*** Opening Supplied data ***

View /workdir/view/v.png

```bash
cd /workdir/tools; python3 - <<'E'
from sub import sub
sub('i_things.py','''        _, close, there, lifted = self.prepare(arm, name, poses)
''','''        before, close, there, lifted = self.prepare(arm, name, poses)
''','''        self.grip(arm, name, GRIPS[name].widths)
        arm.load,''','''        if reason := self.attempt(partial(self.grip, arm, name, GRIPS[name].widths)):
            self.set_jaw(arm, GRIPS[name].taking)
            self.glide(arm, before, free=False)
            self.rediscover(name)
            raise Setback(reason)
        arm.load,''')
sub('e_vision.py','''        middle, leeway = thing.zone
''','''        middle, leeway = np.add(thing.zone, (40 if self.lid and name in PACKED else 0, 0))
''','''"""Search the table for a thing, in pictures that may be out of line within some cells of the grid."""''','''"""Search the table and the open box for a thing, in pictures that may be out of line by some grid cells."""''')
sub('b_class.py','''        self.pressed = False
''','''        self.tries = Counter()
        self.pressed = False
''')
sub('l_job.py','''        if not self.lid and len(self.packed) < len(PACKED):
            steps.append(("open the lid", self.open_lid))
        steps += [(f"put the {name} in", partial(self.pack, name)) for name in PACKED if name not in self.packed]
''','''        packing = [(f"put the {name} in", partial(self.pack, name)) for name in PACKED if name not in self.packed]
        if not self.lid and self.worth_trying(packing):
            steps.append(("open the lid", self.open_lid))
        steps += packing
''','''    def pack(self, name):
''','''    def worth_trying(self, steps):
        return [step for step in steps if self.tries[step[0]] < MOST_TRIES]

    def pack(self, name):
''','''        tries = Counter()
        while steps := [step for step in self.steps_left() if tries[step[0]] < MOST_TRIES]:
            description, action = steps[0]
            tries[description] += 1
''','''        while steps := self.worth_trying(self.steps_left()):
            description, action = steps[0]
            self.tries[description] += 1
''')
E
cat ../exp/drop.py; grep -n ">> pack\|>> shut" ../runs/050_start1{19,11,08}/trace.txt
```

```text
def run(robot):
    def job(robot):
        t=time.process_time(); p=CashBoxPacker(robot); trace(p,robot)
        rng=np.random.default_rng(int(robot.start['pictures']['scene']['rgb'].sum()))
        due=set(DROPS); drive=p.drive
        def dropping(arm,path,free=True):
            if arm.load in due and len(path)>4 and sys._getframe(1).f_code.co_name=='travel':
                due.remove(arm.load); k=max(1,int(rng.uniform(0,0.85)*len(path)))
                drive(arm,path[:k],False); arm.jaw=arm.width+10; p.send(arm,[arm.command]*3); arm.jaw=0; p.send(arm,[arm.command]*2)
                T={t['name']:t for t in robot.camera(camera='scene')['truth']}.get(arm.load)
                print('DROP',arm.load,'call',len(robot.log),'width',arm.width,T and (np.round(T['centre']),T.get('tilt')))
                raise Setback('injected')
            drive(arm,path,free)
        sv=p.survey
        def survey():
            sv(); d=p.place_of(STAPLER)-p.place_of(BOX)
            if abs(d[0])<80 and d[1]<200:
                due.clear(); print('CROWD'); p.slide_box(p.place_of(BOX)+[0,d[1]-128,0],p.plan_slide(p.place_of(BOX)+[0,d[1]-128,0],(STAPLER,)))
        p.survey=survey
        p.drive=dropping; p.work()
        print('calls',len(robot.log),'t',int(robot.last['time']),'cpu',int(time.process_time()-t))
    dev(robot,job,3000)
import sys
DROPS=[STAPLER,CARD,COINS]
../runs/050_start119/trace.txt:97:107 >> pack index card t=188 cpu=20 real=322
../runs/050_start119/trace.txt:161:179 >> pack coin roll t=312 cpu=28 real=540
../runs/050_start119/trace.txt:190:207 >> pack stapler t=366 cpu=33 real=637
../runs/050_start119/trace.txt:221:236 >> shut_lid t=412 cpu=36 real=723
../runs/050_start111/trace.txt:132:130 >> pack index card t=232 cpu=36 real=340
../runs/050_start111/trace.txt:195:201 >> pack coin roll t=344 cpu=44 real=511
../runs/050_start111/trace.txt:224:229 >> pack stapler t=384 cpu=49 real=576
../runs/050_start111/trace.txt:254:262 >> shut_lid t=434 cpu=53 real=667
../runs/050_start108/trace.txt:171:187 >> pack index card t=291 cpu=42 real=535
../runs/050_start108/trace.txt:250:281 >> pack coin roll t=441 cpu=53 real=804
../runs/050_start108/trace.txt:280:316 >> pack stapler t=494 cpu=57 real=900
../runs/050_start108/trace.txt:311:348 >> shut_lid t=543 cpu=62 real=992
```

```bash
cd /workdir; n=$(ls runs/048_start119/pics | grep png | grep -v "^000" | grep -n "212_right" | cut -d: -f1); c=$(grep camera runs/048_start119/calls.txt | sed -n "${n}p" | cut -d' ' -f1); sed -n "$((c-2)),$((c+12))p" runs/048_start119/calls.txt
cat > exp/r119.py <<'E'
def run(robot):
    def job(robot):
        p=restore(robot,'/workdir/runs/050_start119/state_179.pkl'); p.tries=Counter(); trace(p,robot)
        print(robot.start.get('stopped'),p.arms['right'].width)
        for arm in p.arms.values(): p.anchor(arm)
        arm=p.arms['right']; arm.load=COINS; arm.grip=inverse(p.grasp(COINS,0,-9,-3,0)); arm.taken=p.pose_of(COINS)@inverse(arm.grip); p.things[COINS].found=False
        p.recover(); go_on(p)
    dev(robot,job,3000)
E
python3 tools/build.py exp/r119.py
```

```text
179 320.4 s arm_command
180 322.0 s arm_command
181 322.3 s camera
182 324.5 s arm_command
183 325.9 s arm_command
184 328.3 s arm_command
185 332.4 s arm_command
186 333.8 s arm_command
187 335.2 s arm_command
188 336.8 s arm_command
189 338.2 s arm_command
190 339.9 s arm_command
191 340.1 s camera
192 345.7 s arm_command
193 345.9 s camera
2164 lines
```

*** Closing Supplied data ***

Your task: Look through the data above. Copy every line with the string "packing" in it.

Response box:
''','''        packing = [(f"put the {name} in", partial(self.pack, name)) for name in PACKED if name not in self.packed]
        if not self.lid and self.worth_trying(packing):
        steps += packing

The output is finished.